In a little over a year, MetLife Stadium in New Jersey will host Super Bowl XLVIII. MetLife Stadium, of course, doesn’t have a roof, and as you might have noticed over the past week, the weather in the greater New York area is pretty miserable this time of year. Indeed, it’ll be the first time the Super Bowl will be played outdoors in a cold-weather city. A little over a year from now, the most important football game of the year — arguably the most important American sporting event of the year — will be at the mercy of Mother Nature. Is that really such a good idea?
The process of putting a Super Bowl in the New York metropolitan area dates back to the days after 9/11. Patriots owner Robert Kraft had pushed the idea for symbolic reasons at the time, and in 2010, the New York–New Jersey bid beat out ones from Tampa and South Florida to host the game in 2014. Symbolism aside, the league’s desire to host a game in the New York area is understandable: It’s the biggest market in the country and the media capital of the world. The Super Bowl is a capital-E Event when it’s held in, say, Jacksonville, Florida. Having it in the New York area allows it to be even bigger. The league and its owners so desired it, in fact, that it was willing to push for it despite the obvious drawback of potentially nasty weather. Those are consequences they’re willing to live with.
And so let’s imagine a scenario in which the weather in East Rutherford on February 2, 2014, is cold and dreary: A low of, say, 26 degrees, with maybe a half-inch of precipitation. (It’s a reasonable scenario; those were the weather conditions at Teterboro on Februay 2, 2011.) How bad would this be, and for whom would it be a problem?
Keep in mind that the Super Bowl as a live event is really two events rolled into one. There’s a football game, in which the players compete for a championship as some lucky fans watch on from the stands. But it’s also a league marketing tool — a gathering of sponsors and suits that follows a weeklong series of parties and concerts and other events that are only tangentially related to anything that happens on a football field.
And so it goes without saying those in attendance at the game could be very uncomfortable. Hand-warmers, after all, can only do so much. But the real fans are probably the least of the league’s concerns, unfortunately, and it’s hard to feel too sorry for Verizon’s director of corporate corporateness, who in our imagination is a real person who will be given amazing seats to the game for free. Anyone attending the game is left with little choice but to suck it up. Like we said, the league is willing to live with that in order to play a game in the New York area.
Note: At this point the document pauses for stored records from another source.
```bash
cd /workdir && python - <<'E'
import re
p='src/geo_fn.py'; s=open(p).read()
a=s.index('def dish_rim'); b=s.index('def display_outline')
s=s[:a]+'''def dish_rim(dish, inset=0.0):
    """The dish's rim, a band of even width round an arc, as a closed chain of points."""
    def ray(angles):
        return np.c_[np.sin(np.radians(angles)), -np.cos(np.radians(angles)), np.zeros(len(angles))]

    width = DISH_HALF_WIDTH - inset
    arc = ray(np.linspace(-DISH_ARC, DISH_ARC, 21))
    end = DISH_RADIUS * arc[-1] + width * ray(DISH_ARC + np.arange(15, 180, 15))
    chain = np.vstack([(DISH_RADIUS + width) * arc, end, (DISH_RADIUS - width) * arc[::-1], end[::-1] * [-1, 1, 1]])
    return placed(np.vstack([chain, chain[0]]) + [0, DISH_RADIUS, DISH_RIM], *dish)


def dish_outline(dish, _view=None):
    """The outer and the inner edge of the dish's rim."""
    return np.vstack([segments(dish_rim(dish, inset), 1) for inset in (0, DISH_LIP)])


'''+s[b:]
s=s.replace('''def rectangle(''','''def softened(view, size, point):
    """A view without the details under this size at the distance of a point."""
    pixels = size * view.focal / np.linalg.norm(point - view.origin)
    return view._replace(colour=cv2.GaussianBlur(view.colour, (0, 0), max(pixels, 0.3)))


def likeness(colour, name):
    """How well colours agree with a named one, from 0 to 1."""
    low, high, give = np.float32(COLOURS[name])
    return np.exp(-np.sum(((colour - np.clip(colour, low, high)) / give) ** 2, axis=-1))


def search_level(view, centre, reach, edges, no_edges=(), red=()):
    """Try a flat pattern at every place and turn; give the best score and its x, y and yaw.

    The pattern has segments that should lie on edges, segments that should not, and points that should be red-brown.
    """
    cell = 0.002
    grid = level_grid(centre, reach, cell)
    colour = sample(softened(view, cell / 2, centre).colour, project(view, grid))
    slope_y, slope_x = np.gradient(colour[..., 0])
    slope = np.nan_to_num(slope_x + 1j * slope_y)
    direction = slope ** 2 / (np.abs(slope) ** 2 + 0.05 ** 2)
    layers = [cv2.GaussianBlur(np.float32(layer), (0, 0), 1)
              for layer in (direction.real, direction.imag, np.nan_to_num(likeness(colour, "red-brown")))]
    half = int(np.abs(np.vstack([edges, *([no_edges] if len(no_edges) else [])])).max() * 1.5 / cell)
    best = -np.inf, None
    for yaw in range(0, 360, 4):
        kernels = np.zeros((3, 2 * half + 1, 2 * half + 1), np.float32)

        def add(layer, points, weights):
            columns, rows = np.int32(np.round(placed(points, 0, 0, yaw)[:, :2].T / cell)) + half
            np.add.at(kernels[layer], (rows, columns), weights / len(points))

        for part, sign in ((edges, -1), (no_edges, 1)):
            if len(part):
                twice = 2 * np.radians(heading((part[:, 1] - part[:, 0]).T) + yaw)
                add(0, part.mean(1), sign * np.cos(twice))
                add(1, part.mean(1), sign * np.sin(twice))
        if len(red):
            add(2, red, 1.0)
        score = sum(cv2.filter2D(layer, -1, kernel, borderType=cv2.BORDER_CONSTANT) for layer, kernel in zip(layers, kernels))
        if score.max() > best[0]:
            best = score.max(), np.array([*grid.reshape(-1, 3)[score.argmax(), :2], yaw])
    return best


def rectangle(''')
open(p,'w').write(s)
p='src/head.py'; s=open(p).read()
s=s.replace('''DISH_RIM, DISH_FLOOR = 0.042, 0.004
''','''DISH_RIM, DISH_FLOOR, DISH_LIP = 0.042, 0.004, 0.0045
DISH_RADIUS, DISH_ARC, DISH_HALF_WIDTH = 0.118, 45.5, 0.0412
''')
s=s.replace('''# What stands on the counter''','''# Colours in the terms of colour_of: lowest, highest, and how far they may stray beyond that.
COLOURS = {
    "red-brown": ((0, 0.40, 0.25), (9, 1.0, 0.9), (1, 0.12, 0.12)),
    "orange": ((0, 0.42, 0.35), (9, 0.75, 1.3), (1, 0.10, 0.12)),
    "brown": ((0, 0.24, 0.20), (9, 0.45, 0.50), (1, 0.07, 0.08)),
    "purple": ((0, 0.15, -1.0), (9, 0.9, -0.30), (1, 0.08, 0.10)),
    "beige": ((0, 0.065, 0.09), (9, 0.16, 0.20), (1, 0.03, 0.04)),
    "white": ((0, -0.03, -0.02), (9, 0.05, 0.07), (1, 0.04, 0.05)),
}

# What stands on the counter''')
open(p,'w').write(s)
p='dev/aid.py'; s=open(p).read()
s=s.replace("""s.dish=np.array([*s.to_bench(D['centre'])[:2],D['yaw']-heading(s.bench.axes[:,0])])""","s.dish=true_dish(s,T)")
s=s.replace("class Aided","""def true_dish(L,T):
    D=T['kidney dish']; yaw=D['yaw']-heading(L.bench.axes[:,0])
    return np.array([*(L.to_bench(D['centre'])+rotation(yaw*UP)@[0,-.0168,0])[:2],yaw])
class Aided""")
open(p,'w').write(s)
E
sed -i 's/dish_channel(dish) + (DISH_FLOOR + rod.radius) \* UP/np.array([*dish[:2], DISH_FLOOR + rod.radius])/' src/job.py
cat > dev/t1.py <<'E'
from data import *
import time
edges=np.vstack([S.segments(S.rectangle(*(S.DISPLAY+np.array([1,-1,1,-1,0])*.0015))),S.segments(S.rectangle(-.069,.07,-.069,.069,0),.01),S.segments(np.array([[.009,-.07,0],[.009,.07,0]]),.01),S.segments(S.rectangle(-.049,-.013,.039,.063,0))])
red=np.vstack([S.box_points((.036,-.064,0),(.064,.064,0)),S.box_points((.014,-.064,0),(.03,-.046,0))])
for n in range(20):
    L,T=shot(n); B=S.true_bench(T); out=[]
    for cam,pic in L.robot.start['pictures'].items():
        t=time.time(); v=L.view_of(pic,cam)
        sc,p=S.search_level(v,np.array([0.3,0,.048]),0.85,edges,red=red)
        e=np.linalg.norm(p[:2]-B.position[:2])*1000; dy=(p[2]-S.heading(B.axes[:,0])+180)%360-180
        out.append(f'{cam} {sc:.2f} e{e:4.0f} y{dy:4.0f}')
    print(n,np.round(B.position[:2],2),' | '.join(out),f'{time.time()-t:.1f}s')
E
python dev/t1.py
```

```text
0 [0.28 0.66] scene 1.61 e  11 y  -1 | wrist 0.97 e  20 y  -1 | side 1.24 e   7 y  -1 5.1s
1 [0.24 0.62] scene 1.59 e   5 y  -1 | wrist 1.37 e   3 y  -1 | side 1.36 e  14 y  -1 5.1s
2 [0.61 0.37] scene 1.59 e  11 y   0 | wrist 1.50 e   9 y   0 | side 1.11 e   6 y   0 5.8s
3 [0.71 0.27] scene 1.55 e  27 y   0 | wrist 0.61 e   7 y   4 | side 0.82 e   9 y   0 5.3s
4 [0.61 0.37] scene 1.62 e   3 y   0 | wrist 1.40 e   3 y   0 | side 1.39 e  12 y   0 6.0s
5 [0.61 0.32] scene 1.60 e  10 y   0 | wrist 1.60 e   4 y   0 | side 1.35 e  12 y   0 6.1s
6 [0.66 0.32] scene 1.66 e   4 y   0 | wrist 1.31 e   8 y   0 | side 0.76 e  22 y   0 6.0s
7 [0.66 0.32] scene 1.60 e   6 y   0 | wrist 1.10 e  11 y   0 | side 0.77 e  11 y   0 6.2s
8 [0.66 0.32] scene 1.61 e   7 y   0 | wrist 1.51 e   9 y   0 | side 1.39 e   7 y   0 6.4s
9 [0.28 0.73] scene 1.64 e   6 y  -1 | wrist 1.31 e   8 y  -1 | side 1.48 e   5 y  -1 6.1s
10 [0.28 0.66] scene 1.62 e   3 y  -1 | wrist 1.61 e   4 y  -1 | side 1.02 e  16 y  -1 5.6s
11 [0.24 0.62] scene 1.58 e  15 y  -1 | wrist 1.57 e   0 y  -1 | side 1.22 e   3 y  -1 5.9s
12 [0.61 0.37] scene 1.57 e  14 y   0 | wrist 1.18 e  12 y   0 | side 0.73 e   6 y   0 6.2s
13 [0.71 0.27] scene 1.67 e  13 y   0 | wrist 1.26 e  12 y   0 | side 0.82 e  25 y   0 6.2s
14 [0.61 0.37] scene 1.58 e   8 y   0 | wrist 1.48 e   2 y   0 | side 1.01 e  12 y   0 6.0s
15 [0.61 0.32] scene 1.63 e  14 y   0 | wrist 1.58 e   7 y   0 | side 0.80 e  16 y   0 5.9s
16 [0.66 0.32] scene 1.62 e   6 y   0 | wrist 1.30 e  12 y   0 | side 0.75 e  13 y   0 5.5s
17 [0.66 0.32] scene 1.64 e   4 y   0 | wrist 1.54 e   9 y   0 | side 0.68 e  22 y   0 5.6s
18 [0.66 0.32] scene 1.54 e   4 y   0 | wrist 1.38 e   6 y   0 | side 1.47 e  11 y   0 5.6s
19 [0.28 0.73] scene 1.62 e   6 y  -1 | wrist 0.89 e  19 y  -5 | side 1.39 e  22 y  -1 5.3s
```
But let’s at least pretend for a moment that the Super Bowl is really about football. The league is embracing the cold-weather aspect of the game, playing up the idea that football is meant to happen in the elements. In 2010, when the Jets and Giants won their joint bid to host the game, Jets owner Woody Johnson said that he hoped it would snow. And just last week, commissioner Roger Goodell said,”We’re going to celebrate the game here, we’re going to celebrate the weather and we’re going to make it a great experience.” (On the day he said this, by the way, the low at Teterboro was 10 degrees.) The league has little choice in such things: This way, if the weather’s crummy, they can spin it into a positive and get to work creating an NFL Films documentary about the Incredible Snowy Super Bowl of 2014. (They’ll come up with a catchier name, probably.) With regards to the weather next February, the NFL is hoping for the best, while also telling us that the worst isn’t really so bad.
Look, it’s true that football is played in the elements, and poor weather conditions have produced some of the league’s most iconic images: Scenes from the Ice Bowl between the Packers and Cowboys in 1967, for instance, or Tom Coughlin’s scary-looking cheeks during the NFC title game in 2008. But those games weren’t played in the cold by design. They took place in the stadiums of the home team, meaning the league had no control over where they were played. The league does have that control in the Super Bowl, which is why historically the game has been played in either warm-weather climates or indoors in cold-weather cities. We can talk all we want about how football is meant to be played in the elements, but lousy weather can make for sloppy football. Some might see beauty in forcing teams to adapt their play-calling to the conditions, but again, there’s a reason the league has avoided putting teams in such a position in the past. Just like the league is willing to live with uncomfortable fans (and sponsors) in the stands, it’s willing to risk sloppy play in its biggest game of the year, all in the name of cashing in by staging its signature event in the New York area.